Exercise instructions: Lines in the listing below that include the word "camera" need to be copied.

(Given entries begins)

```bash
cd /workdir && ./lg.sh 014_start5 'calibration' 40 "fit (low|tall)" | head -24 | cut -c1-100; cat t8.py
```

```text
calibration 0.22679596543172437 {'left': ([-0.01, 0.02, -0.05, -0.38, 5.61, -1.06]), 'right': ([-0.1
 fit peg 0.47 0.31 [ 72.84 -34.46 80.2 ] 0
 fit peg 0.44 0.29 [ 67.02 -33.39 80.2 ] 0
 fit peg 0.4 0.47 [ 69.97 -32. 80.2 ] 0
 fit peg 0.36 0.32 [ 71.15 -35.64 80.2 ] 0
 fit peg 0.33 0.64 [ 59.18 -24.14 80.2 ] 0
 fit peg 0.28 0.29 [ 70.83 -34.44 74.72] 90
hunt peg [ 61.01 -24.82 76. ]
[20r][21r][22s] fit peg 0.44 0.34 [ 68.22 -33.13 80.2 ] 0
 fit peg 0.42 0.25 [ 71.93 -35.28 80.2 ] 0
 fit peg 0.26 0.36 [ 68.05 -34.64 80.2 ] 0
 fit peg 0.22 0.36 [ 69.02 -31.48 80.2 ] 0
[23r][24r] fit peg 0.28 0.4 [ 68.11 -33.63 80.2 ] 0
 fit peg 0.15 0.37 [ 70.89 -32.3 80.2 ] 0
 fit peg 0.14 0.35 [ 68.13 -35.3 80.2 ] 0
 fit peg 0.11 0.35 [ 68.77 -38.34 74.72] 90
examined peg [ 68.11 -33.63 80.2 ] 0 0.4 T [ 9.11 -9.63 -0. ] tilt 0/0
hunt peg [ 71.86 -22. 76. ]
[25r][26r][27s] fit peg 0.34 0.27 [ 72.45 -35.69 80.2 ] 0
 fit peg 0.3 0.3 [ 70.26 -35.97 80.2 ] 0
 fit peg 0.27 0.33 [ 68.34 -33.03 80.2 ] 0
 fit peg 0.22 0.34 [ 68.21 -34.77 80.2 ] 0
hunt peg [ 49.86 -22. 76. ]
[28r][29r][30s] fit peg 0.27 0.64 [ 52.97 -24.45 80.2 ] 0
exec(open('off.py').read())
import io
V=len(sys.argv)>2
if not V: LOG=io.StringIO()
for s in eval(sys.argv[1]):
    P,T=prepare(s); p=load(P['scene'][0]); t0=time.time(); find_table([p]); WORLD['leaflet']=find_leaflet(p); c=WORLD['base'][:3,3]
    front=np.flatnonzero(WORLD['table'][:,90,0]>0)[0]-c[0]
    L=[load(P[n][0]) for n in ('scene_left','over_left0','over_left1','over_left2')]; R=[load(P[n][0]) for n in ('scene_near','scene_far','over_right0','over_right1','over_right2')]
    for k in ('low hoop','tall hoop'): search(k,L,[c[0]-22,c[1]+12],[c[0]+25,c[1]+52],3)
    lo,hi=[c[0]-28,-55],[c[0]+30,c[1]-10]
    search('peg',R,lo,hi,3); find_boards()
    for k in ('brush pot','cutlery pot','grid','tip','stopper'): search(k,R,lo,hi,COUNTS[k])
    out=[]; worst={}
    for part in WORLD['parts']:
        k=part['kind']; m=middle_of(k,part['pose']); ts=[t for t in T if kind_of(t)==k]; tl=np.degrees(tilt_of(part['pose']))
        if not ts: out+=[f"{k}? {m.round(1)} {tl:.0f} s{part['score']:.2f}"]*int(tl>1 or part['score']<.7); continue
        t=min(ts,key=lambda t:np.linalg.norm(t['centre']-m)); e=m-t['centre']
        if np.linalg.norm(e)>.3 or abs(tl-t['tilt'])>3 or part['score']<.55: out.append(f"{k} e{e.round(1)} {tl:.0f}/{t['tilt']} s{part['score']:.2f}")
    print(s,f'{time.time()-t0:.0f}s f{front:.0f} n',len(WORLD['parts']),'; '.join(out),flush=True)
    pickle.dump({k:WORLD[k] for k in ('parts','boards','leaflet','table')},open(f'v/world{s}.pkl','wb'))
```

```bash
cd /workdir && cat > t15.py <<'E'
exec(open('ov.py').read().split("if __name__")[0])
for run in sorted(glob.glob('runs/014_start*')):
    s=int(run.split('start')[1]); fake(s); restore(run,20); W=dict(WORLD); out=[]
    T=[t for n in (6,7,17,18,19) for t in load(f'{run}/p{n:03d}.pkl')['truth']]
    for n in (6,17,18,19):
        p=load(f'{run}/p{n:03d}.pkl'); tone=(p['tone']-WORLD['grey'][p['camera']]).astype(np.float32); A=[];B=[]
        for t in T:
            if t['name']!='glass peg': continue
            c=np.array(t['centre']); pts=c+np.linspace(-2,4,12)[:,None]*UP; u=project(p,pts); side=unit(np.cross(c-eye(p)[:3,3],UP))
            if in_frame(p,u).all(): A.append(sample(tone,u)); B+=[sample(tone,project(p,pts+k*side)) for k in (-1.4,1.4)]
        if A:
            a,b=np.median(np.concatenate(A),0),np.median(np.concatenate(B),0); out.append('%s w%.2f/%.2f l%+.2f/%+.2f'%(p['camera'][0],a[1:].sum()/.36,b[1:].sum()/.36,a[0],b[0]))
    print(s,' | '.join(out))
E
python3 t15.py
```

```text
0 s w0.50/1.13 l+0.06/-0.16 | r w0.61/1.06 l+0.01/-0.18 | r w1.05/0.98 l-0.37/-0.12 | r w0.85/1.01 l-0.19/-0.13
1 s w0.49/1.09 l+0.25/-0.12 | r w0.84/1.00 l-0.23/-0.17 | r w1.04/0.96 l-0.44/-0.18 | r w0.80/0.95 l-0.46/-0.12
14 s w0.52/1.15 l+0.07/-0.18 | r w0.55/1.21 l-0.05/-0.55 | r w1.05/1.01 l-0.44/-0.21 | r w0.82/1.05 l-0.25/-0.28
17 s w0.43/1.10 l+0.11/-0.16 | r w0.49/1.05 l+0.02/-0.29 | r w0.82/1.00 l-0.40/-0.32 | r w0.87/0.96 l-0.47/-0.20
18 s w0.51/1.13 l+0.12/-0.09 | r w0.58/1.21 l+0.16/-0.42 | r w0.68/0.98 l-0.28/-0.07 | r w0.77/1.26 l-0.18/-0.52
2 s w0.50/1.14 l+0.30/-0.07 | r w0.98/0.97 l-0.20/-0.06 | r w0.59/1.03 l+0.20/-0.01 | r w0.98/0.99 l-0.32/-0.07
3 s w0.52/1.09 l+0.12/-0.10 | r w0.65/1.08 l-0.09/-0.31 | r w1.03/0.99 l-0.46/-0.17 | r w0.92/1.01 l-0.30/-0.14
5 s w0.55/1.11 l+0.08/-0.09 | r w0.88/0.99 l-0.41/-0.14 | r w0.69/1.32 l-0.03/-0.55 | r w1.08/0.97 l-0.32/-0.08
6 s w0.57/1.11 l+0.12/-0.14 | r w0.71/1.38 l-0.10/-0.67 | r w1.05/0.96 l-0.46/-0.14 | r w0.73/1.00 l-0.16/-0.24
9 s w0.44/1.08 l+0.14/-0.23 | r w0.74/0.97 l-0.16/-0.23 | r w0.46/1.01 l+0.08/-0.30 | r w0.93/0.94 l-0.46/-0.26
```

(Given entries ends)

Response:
        p=load(f'{run}/p{n:03d}.pkl'); tone=(p['tone']-WORLD['grey'][p['camera']]).astype(np.float32); A=[];B=[]
            a,b=np.median(np.concatenate(A),0),np.median(np.concatenate(B),0); out.append('%s w%.2f/%.2f l%+.2f/%+.2f'%(p['camera'][0],a[1:].sum()/.36,b[1:].sum()/.36,a[0],b[0]))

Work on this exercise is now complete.